Labour’s humiliating defeat signals its death, and Keir Starmer, not Jeremy Corbyn, is the man with its blood on his hands

Labour’s humiliating defeat signals its death, and Keir Starmer, not Jeremy Corbyn, is the man with its blood on his hands

The blame for the crushing loss in Thursday’s by-election, in a northern ‘Red Wall’ seat Labour has held since 1974, lies with Blairite ‘centrists’ who set out to destroy Corbyn – and have ended up destroying the party itself.

Hartlepool is a coastal town in northeastern England with a fascinating history. Out on its headland, the Heugh Battery Museum bills itself as the only World War I battlefield in Great Britain. A nearby plaque marks the spot where the first shell from a leading German battle cruiser struck at 8:10am on December 16, 1914, and also records the place where, during the bombardment, the first soldier was killed on British soil by enemy action in the war.

Close by, looking out over the North Sea, there’s a Russian cannon, which was captured by British forces at the Battle of Sevastopol during the Crimean War in the 1850s, and sent up to Hartlepool by ship from London.

N. Clark

Perhaps after this Thursday, there needs to be another historical plaque installed in Hartlepool. One commemorating the death of the UK Labour Party. 

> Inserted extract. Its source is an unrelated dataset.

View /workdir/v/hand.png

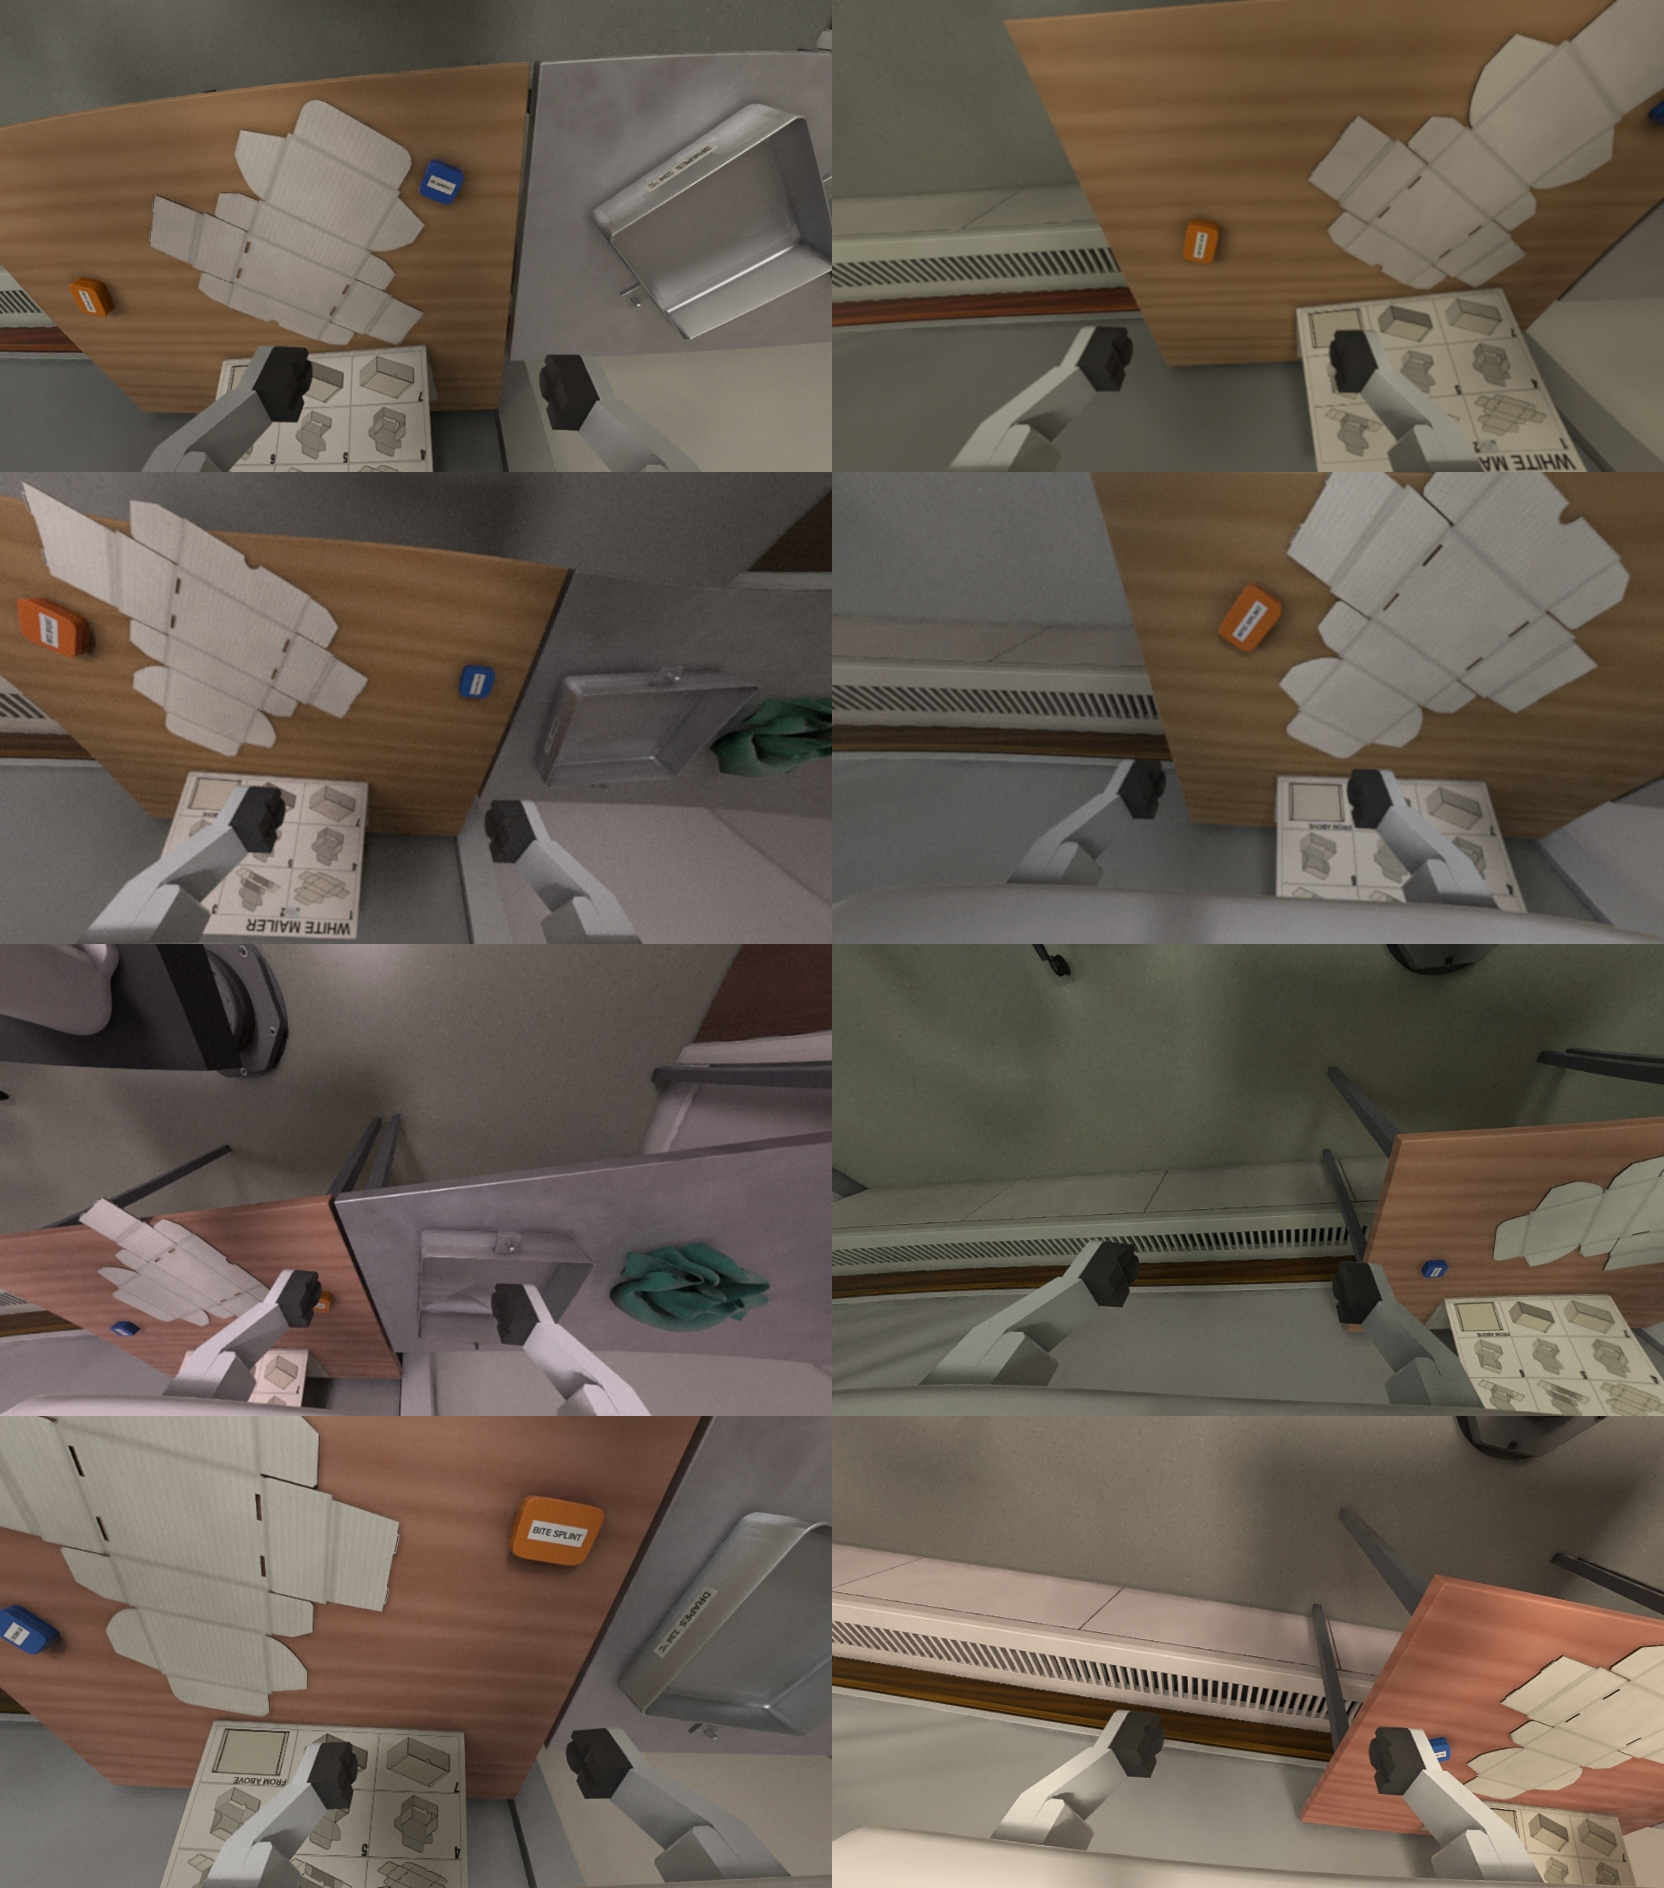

Labour’s defeat in Hartlepool wasn’t a ‘bad’ result, it was utterly catastrophic. The party attained just 28.7% of the vote, a full 23 points behind the Tories, doing far worse than even the worst opinion poll had suggested.

Even before polling day, Labour ‘centrists’ were getting their excuses in. Predictably, they’re blaming Jeremy Corbyn, the man who stopped being the party’s leader more than a year ago.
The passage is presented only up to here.